Cardiomyocyte-specific deletion of TGFB3 exacerbated cardiac dysfunction and fibrosis following pressure overload by enhancing SMAD3 phosphorylation and fibroblast activation.
Cardiomyocyte-derived TGFB3 acts as an endogenous protective factor against pathological cardiac fibrosis in heart failure by competitively inhibiting TGFB1-mediated Smad3 activation.
Heart failure, the common end-stage of cardiovascular diseases, features cardiac fibrosis. Transforming growth factor-β3 (TGFB3), a key TGFB/SMAD ligand, is upregulated in cardiac disorders, but its cellular source and precise role are debated. This study examined TGFB3 in human and mouse heart failure tissues. Histological and molecular analyses showed its increase mainly from cardiomyocytes, induced by angiotensin II. Circulating TGFB3 in patients positively correlated with plasma proBNP, a heart failure severity marker. A cardiomyocyte-specific TGFB3 knockout mouse model showed its absence worsens cardiac dysfunction and fibrosis under pressure overload. Mechanically, TGFB3 competes with TGFB1 for receptors, reducing Smad3 phosphorylation and profibrotic gene activation. Loss of TGFB3 in cardiomyocytes increased expression of profibrotic mediators such as CTGF and SERPINE1, ultimately accelerating fibrotic remodeling during HF progression. These findings identify cardiomyocyte-derived TGFB3 as a crucial endogenous modulator that protects against pathological cardiac fibrosis and highlight its therapeutic potential in HF.

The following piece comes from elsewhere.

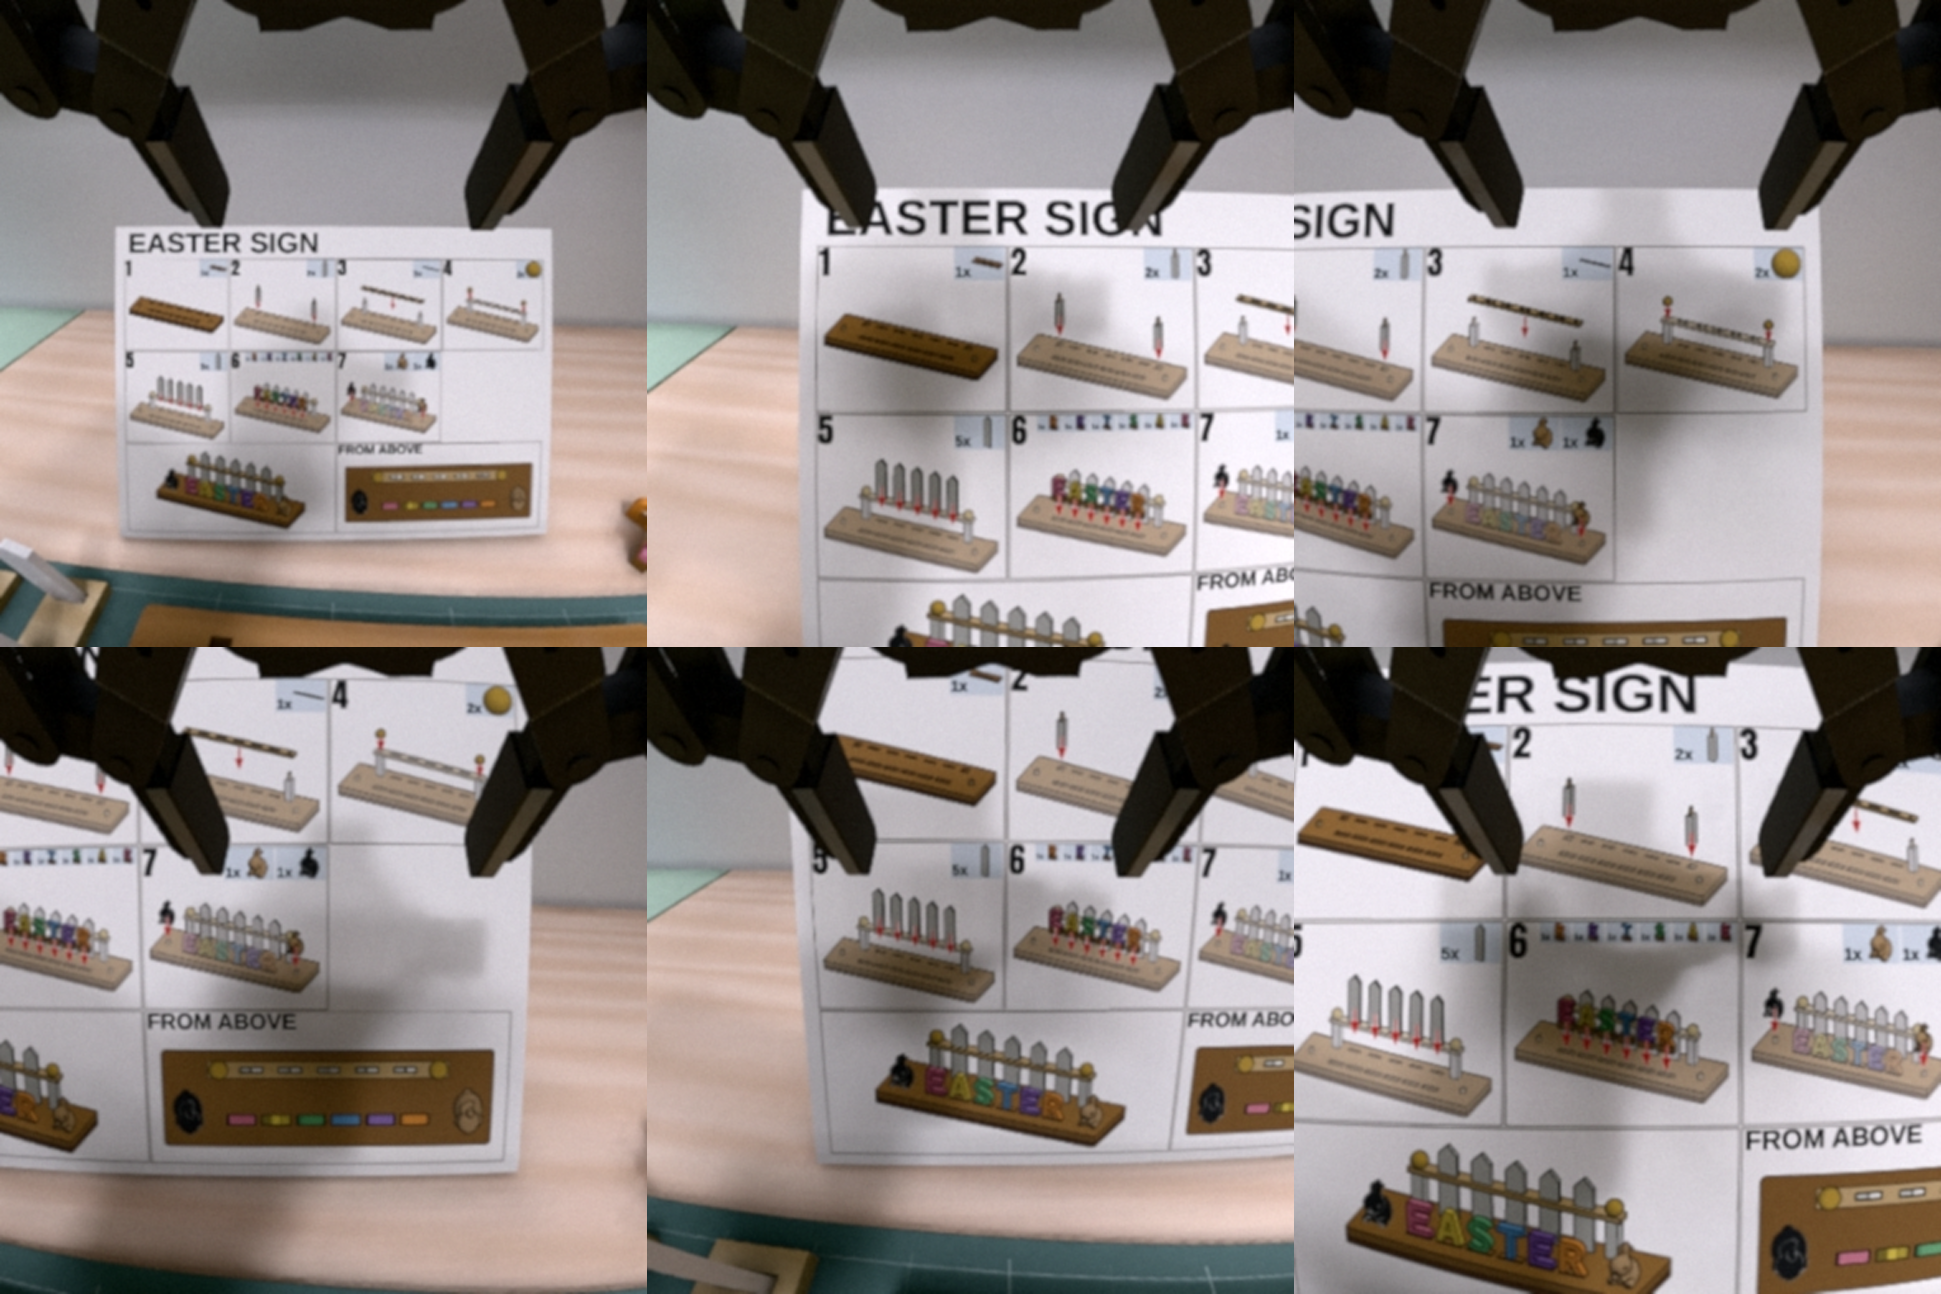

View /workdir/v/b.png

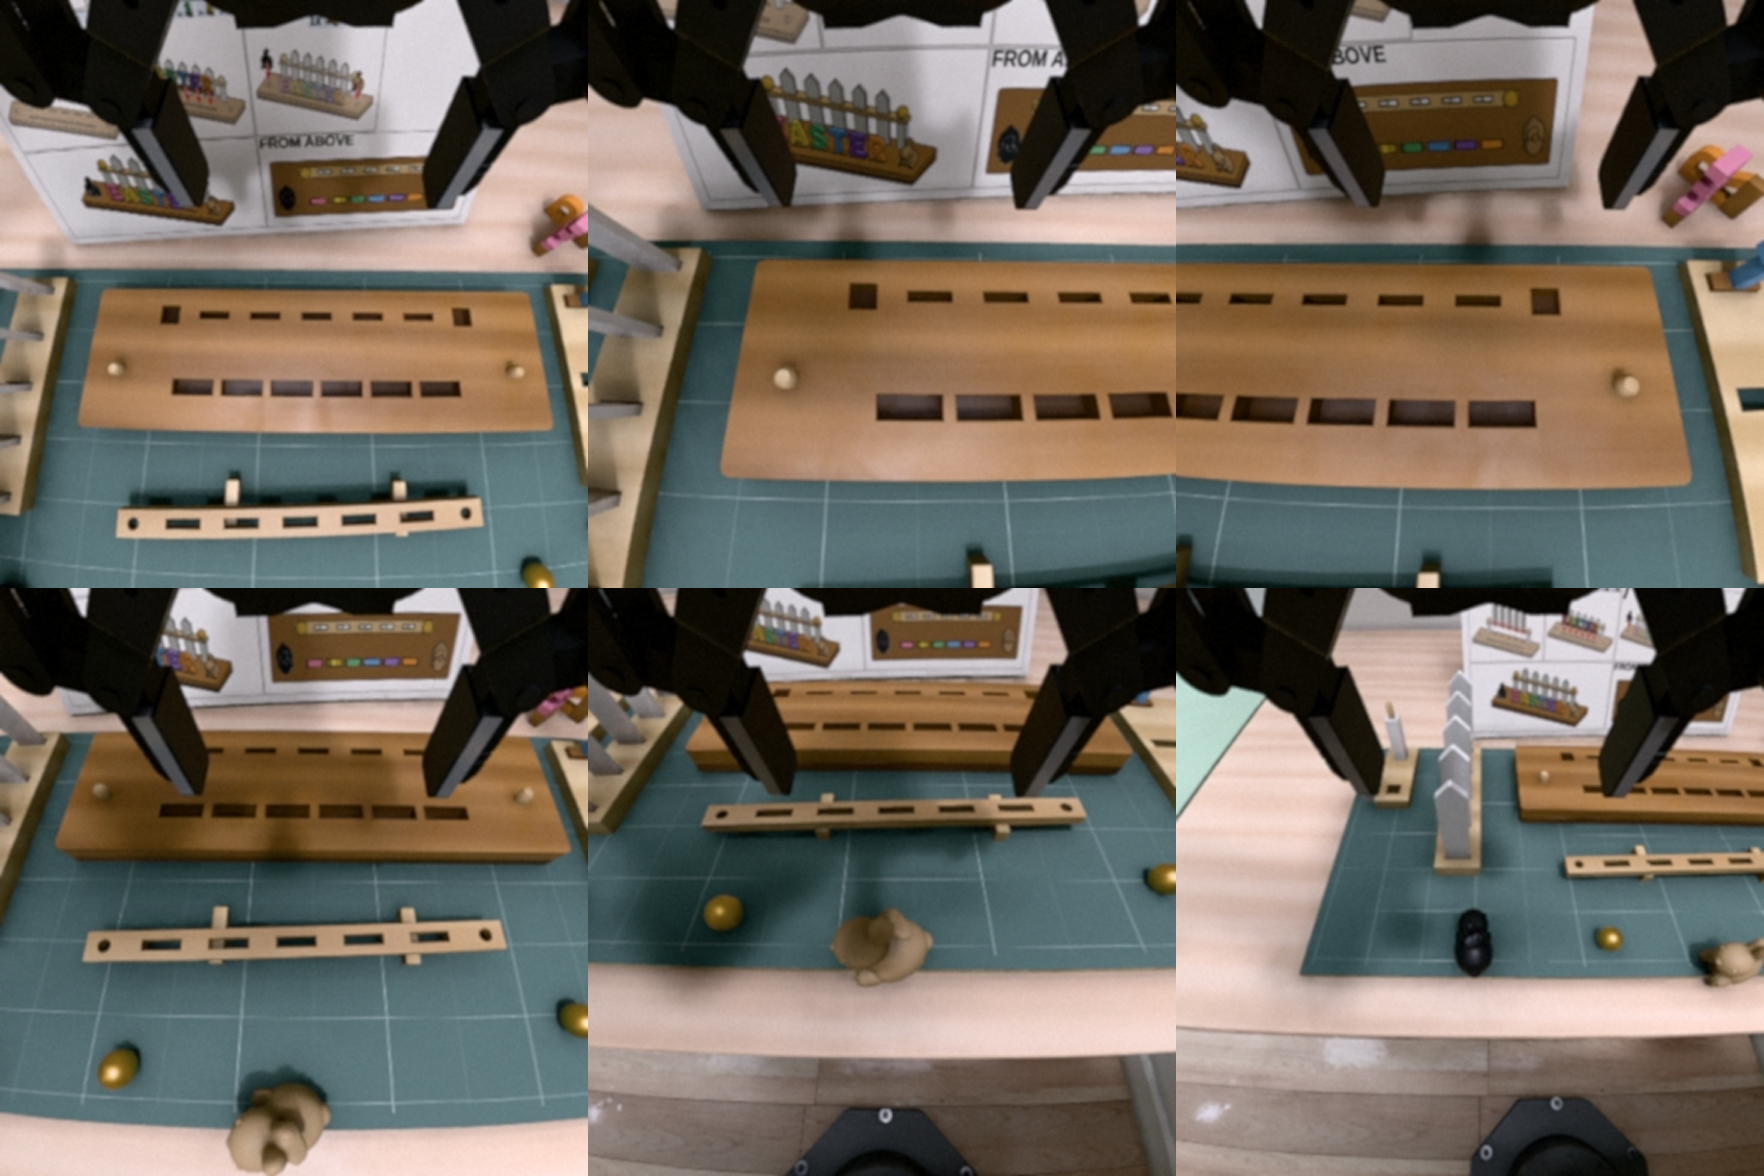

Xuan et al. (Mon,) conducted a other in Heart failure (n=35). Cardiomyocyte-specific TGFB3 knockout vs. Wild-type/sham controls was evaluated on Cardiac function (ejection fraction, fractional shortening) and cardiac fibrosis. Cardiomyocyte-specific deletion of TGFB3 exacerbated cardiac dysfunction and fibrosis following pressure overload by enhancing SMAD3 phosphorylation and fibroblast activation.